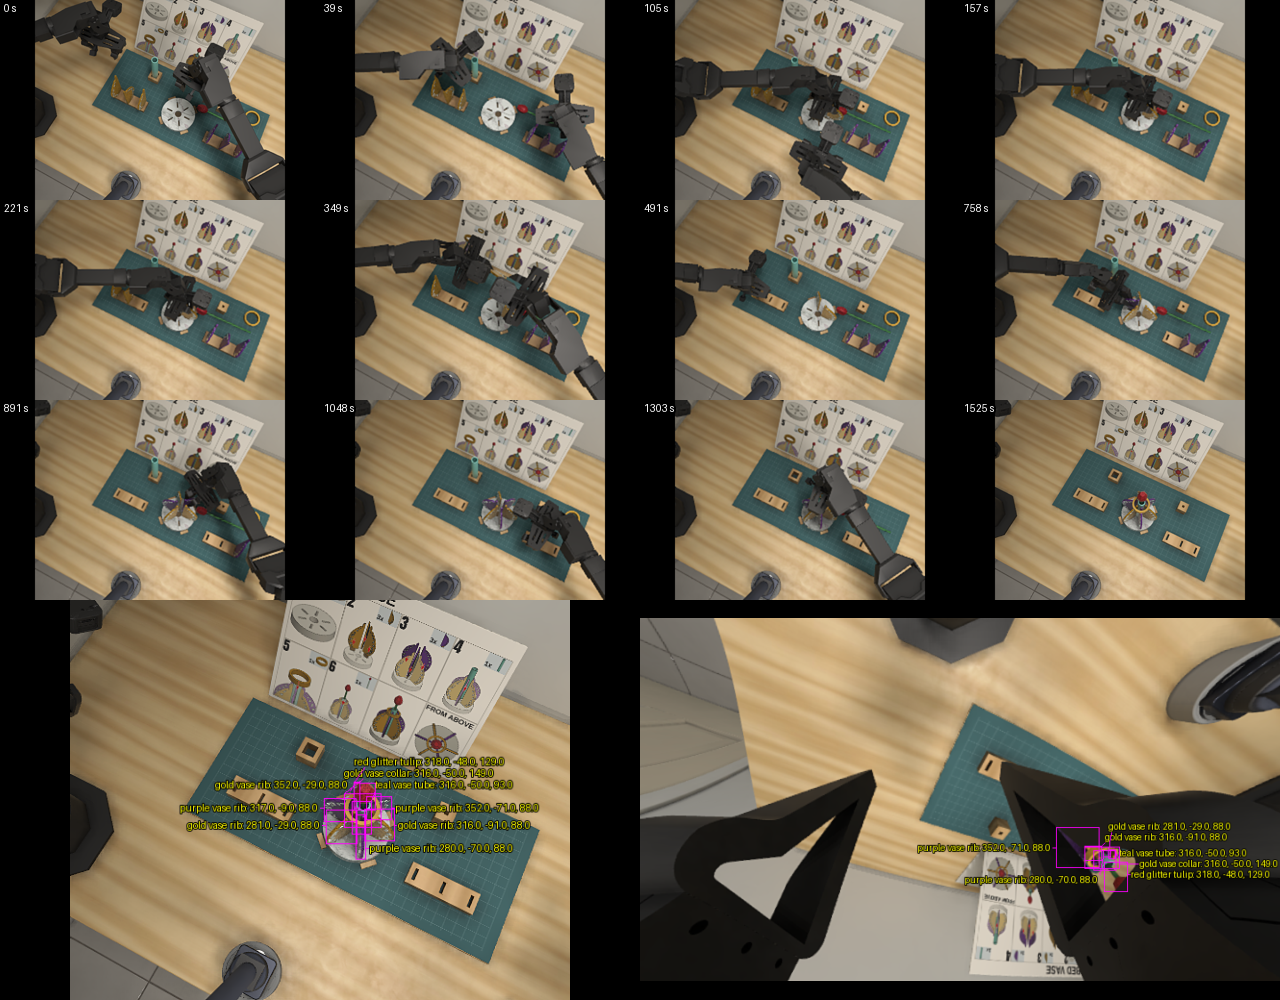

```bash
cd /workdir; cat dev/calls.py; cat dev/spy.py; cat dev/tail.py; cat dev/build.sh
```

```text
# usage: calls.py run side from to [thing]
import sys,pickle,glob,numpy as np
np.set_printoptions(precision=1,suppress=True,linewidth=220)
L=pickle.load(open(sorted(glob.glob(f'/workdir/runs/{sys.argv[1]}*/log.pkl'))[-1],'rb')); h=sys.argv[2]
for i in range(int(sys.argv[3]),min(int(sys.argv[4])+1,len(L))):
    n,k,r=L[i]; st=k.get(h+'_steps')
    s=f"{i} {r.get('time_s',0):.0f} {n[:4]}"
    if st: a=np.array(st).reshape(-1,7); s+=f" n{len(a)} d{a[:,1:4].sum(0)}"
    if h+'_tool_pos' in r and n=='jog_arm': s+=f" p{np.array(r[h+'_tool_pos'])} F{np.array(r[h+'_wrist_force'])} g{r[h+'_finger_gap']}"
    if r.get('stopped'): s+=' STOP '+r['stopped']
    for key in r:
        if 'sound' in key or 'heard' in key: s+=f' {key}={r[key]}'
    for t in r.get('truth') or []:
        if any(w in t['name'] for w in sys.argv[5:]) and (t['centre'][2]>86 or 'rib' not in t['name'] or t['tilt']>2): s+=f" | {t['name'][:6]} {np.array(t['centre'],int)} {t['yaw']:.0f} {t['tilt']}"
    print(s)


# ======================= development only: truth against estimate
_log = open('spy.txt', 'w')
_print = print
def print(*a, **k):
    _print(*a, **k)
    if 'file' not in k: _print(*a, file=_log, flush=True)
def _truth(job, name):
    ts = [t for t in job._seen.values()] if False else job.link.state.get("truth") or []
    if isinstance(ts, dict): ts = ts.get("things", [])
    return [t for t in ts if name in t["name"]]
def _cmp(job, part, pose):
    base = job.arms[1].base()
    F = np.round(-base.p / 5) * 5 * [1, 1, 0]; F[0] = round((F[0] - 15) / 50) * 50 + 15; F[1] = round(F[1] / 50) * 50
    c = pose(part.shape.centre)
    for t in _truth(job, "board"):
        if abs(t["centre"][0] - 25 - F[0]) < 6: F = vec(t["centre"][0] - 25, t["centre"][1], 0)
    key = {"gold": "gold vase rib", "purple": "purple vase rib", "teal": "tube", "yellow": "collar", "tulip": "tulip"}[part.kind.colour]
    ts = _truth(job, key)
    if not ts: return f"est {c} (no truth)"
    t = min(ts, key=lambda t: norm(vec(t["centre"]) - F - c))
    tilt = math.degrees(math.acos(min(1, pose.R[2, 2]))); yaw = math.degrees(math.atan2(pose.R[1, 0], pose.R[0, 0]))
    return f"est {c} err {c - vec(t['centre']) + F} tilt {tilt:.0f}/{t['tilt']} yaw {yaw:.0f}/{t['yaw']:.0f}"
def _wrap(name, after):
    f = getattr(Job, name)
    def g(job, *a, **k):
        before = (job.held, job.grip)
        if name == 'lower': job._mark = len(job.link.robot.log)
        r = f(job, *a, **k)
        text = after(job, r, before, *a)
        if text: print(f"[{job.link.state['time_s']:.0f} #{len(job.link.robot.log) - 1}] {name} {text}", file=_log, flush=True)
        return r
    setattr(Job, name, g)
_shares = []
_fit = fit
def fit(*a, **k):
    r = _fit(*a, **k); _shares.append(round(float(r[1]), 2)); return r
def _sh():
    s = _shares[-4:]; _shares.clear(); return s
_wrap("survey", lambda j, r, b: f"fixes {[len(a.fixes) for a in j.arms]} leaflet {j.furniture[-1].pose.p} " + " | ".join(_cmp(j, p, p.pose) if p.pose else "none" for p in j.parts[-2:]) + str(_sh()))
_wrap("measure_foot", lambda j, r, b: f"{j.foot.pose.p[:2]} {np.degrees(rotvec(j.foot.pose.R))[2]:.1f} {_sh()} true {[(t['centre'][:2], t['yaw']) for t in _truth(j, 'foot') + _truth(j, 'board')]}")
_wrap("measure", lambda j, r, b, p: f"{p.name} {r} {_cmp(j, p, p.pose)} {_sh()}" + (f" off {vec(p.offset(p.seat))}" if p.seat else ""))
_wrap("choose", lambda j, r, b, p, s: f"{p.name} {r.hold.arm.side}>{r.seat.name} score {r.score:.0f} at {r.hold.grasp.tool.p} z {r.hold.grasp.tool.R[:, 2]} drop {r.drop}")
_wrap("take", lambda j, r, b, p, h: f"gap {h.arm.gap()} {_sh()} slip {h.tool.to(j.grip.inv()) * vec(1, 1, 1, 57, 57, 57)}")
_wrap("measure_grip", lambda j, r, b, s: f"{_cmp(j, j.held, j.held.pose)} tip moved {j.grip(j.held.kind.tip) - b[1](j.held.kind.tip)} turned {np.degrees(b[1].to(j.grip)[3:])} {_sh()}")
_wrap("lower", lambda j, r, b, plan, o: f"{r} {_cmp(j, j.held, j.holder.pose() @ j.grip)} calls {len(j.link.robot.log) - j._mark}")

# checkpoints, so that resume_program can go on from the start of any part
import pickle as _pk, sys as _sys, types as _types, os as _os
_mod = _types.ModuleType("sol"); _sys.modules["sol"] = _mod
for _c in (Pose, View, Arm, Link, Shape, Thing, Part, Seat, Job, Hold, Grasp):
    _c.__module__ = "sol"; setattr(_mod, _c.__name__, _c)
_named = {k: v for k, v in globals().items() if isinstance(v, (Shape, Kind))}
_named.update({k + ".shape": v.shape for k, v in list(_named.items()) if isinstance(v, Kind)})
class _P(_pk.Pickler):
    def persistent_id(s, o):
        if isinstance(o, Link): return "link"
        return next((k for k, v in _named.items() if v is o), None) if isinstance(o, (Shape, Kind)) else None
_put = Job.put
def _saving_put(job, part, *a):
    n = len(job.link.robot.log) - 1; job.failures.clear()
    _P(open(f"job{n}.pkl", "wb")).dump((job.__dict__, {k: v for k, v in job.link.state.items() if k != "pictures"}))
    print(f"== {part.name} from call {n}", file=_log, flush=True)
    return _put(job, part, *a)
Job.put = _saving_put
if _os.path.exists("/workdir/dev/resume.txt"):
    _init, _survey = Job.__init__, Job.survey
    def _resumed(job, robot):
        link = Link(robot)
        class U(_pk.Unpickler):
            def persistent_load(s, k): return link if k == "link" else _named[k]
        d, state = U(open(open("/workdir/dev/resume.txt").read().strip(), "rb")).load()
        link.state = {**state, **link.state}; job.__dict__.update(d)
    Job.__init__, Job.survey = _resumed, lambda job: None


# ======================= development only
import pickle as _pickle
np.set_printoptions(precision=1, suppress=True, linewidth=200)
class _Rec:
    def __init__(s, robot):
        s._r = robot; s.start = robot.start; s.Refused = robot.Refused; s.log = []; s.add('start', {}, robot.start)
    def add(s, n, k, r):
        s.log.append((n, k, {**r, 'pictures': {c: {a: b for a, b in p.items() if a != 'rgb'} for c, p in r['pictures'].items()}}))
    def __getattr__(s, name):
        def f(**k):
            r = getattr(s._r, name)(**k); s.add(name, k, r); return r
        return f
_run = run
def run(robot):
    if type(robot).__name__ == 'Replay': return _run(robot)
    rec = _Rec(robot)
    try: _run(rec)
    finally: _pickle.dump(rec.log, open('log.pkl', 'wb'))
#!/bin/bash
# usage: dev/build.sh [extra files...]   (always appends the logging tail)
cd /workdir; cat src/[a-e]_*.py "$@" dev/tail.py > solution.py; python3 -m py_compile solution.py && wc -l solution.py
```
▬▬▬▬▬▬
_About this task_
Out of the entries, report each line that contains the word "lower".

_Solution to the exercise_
        if name == 'lower': job._mark = len(job.link.robot.log)
_wrap("lower", lambda j, r, b, plan, o: f"{r} {_cmp(j, j.held, j.holder.pose() @ j.grip)} calls {len(j.link.robot.log) - j._mark}")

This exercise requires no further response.